When I ordered curtains for our brand new renovated apartment, I ordered nice curtain rails to go with them. I wanted the sort of rail that has sliders and cords to winch the curtains in and out, not just a rod to hang rings on, with a wooden stick at the leading edge to pull the curtain across the window. I don't like that sort.
When the maestro (workman) arrived to install the curtains, he knocked on the door and I saw him through the peephole with his arms full of lovely-looking rails. But as meter after meter of shining aluminium slid through the door behind him, it became clear that these rails were the cheap, jingly sort with noisy rattling hooks and a rod to drag the curtain along behind- the very sort curtain rail I had paid a premium not to have in my shiny new flat.
"Are these our rails?"
"Yep." The maestro smiled at me sunnily and dropped the lot of them in a rattling, clattering, jangling heap on my feet.
"We ordered the other sort."
"You did," he said, "yes, you did, but we're giving you a special deal. For exactly the same price we're giving you a much better sort of rail."

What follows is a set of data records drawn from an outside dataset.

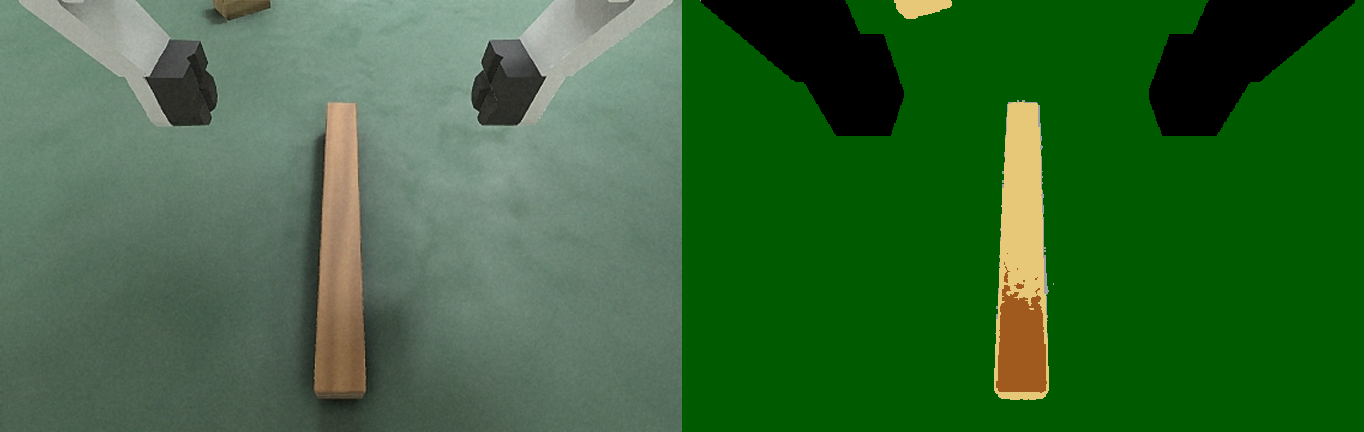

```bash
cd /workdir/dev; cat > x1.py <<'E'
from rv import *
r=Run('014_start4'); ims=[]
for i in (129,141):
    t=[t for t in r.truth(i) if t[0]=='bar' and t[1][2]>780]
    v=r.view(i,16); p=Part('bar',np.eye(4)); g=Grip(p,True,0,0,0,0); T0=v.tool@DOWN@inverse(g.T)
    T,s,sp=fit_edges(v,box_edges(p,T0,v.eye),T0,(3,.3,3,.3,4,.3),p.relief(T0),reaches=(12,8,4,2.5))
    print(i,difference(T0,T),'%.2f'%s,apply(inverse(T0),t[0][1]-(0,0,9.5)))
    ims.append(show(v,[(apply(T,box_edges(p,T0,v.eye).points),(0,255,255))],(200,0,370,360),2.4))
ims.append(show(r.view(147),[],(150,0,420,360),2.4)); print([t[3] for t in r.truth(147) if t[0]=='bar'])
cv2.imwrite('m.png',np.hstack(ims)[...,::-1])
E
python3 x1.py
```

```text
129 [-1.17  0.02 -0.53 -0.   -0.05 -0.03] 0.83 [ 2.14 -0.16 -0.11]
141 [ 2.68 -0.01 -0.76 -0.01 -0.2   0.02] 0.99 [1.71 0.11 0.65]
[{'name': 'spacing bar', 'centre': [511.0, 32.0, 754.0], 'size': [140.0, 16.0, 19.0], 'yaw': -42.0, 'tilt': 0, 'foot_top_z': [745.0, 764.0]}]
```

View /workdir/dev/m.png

I looked at him and he looked back. I cracked first. "Would you," I said "please explain to me why these other rails are much better than the ones we paid for?"
He looked at his boots, and sighed, and then he looked at me, compassion writ large all over his face.
"The fact is, you didn't pay for the other sort. I didn't want to have to say it, but this was all you paid for."
"Would you mind waiting one minute while I go and get the paperwork?" I walked across the dining room to the table and picked up the invoice. I pointed to the relevant line. "It says here-"
He interrupted me. "No. This is what you paid for and this is what you've got! People are always trying to get something for nothing. Don't think you're going to get anything out of us!"
He picked up a the end of a rail and dragged it toward the dining room window, electric drill in his other hand.
"I'm going to call the store now." I said.
"You do that." He said, and he whirred the drill once or twice, meaningfully.
The nice folks over at the shop had a copy of my invoice in their records and after we read it together, line by line, twice, they were reluctantly compelled to admit that what I'd paid for wasn't in fact, what I was having installed in my new flat. Even more reluctantly, they agreed to get the dear maestro and his shoddy rails out.
"So I'm supposed to take all this away with me?"
"Yep."
"But I brought it here."
I was getting cross. "That," I said, "is not my problem."
"Fine." He slammed an armful of rails into a noisy pile on the floor. "Fine. I don't have any of the other sort in the bodega (warehouse) right now. You wanted curtain rails- I gave you curtain rails! Now I'm going to have to go and find some of the other sort!"
"You do that."
He looked at me balefully. "It's going to take time."
"Excellent."
"You won't have your curtains up till next week."
"All right."
"I can't believe I came all this way!"
With his arms full of jingling rails, he stamped furiously out the door. He'd have slammed it behind him too, but by the time the tail end of the very last four meter length of rail has slithered out behind him, the momentum was lost.